その話というのは、どうやら自分たちが急遽依頼した耐寒装備の調達は最初から想定されていたものであったらしい、ということであった。それは港の仕入れ人が独自の情報網を使ってグレニス連合王国から船が来ることを知り、調達の依頼を予想していた……ということではなく、どうやら「朱櫻」のお客様とやらから内々に準備しておくよう言われていたそうなのだ。
この朱櫻の客とはおそらくツヅミのことである。宿借りを連れ北を目指して出向したという彼が何を考え──いわば敵とも言えるマキアスたちに塩を送るような真似をしたのかは定かではない。遅れを最小限にとどめることができるのはありがたいことこの上ないが、どうにも気持ちが悪い状況である。確実に追ってこいとお膳立てされたようなものだ。
「だぁぁ! クソッ! 奴らの目的が分からん……」
マキアスは髪の毛をかき回して鼻息を荒くした。そんな彼を、近くを通りかかったエクルが驚いて振り返る。
「いきなり大声出すなよ爺さん。あの阿呆の真似か?」
彼が言う阿呆とはロカルシュのことである。
「なぁ、エクルよォ」
「アんだよ」
「お前さん、この整然としてる様をどう思う?」
「は? 荷物のことか? 俺様にゃ乱雑に詰め込まれているようにしか見えねぇけど」
「うん。ノリでお前に聞いた俺が馬鹿だった」
「ジジイてめぇ、ケンカ売ってんのかコノヤロウ」
「売ってねぇよ。コラコラ剣を抜くんじゃないこんなところで」
「さすがの俺様も、ものすんごく失礼なこと言われた気がしてな?」
「分かった分かった、俺が悪かったよ。そしたらちょっと黒衣の先生を呼んできてくれねぇか」
「何が『そしたら』なのか分からねぇが……爺さんが俺様にお願いするってんなら──」
「お願い」
「ふぅーん? フフ~ン……そこまで言われたら仕方ねーなー。すぐに呼んできてやるからここで待っとけよ!」
エクルはサッと剣を鞘に収め、マキアスの前からかき消える。
彼のいいところは素直な馬鹿であるところだ。初対面や気に入らない相手にはとことん態度が悪く、ツンツン尖るという悪い癖はあるものの、一度懐に入れてしまった者にはデレデレに甘くなる。口が悪いのは変わりないが、圧倒的に扱いやすくなるのだ。

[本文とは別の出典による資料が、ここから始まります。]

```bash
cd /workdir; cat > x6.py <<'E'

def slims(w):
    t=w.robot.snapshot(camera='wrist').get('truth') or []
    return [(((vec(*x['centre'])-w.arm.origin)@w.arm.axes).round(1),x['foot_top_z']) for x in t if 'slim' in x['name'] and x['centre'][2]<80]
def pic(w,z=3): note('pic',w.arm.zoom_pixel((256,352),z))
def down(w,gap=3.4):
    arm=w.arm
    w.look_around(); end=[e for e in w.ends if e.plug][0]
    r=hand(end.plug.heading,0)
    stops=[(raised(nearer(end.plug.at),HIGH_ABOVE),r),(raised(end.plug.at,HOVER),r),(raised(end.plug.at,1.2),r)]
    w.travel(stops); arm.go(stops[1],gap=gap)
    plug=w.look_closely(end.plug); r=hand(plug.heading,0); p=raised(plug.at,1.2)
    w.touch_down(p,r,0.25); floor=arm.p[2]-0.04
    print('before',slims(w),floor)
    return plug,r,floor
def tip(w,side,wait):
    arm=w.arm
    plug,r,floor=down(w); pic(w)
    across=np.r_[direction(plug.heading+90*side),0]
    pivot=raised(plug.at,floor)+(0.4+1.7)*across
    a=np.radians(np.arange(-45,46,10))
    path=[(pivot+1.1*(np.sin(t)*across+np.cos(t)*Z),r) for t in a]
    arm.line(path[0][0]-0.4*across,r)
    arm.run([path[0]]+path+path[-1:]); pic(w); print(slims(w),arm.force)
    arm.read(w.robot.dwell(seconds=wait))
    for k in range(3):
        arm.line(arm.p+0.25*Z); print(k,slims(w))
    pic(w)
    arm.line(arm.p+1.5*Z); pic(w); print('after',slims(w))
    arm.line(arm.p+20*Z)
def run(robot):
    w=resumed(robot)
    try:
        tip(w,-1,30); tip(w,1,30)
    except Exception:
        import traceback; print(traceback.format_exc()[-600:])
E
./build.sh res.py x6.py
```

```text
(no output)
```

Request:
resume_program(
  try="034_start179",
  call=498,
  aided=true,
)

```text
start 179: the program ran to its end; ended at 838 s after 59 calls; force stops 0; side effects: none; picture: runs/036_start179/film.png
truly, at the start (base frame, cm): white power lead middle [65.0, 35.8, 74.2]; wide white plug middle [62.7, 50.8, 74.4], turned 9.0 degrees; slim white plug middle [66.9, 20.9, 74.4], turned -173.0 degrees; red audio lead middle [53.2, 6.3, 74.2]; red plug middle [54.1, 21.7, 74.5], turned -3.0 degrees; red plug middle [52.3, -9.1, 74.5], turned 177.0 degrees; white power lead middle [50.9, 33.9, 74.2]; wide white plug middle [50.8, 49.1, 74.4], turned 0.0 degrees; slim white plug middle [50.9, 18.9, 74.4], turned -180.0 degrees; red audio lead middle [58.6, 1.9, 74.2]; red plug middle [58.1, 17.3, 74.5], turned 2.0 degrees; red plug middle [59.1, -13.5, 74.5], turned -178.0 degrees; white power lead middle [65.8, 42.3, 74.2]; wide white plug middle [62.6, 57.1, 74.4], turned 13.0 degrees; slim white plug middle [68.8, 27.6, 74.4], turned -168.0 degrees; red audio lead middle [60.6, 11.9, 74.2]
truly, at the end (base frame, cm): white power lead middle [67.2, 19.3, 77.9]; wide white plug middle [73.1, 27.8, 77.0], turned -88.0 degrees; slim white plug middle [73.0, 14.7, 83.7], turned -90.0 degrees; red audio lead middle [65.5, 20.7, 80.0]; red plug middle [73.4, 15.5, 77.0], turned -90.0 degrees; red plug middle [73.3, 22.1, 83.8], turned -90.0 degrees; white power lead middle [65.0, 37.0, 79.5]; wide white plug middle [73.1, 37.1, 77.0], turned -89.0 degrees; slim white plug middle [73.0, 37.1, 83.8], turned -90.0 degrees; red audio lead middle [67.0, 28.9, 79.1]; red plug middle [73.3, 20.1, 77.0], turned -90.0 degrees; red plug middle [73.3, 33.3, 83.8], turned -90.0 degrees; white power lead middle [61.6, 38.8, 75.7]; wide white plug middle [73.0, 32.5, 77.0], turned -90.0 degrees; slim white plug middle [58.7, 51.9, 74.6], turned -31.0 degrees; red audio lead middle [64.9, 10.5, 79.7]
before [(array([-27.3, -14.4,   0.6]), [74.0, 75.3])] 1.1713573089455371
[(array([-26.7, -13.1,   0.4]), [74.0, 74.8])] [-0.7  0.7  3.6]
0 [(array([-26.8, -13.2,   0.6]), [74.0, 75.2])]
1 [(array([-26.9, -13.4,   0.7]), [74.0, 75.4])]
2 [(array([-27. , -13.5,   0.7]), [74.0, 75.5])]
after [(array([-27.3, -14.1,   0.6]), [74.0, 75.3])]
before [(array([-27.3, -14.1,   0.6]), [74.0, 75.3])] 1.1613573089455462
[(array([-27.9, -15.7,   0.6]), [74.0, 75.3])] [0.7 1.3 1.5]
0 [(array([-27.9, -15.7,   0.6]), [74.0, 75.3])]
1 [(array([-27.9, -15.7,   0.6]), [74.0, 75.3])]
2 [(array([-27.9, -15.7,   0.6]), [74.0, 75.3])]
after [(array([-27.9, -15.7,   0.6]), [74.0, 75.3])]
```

また、根性がある(あるいはそれしかない)ところも、マキアスが彼を気に入っている要因の一つだった。その根性で身につけた剣の腕もなかなかで、それだけを武器に第一部隊にまで伸し上がってきたところも好ましく思っている。
マキアスはそういった、肉体言語しか通じないような人物を好く思うところがある。もちろん知性も任務をこなす上では重要であると思っているが、結局のところ最後に頼れるのは己の体しかない。どんなに頭が切れても胸をひと刺しされれば人間はそこで終わる。殴られれば痛みに正気を失い、足を潰されれば逃げることも叶わない。それを防ぐには──自分を守るには、その暴力に対抗できるだけの精神と肉体が必要なのだ。
マキアスも大概、脳筋だった。そして、そんな彼が率いる南方第一部隊も概ね脳筋の集まりだった。中にはルマーシォやフェントリーのような知恵者もいるが、彼らにしたってケンカを売られれば喜んで買い相手を完膚なきまでに打ち負かすような一面を持つ。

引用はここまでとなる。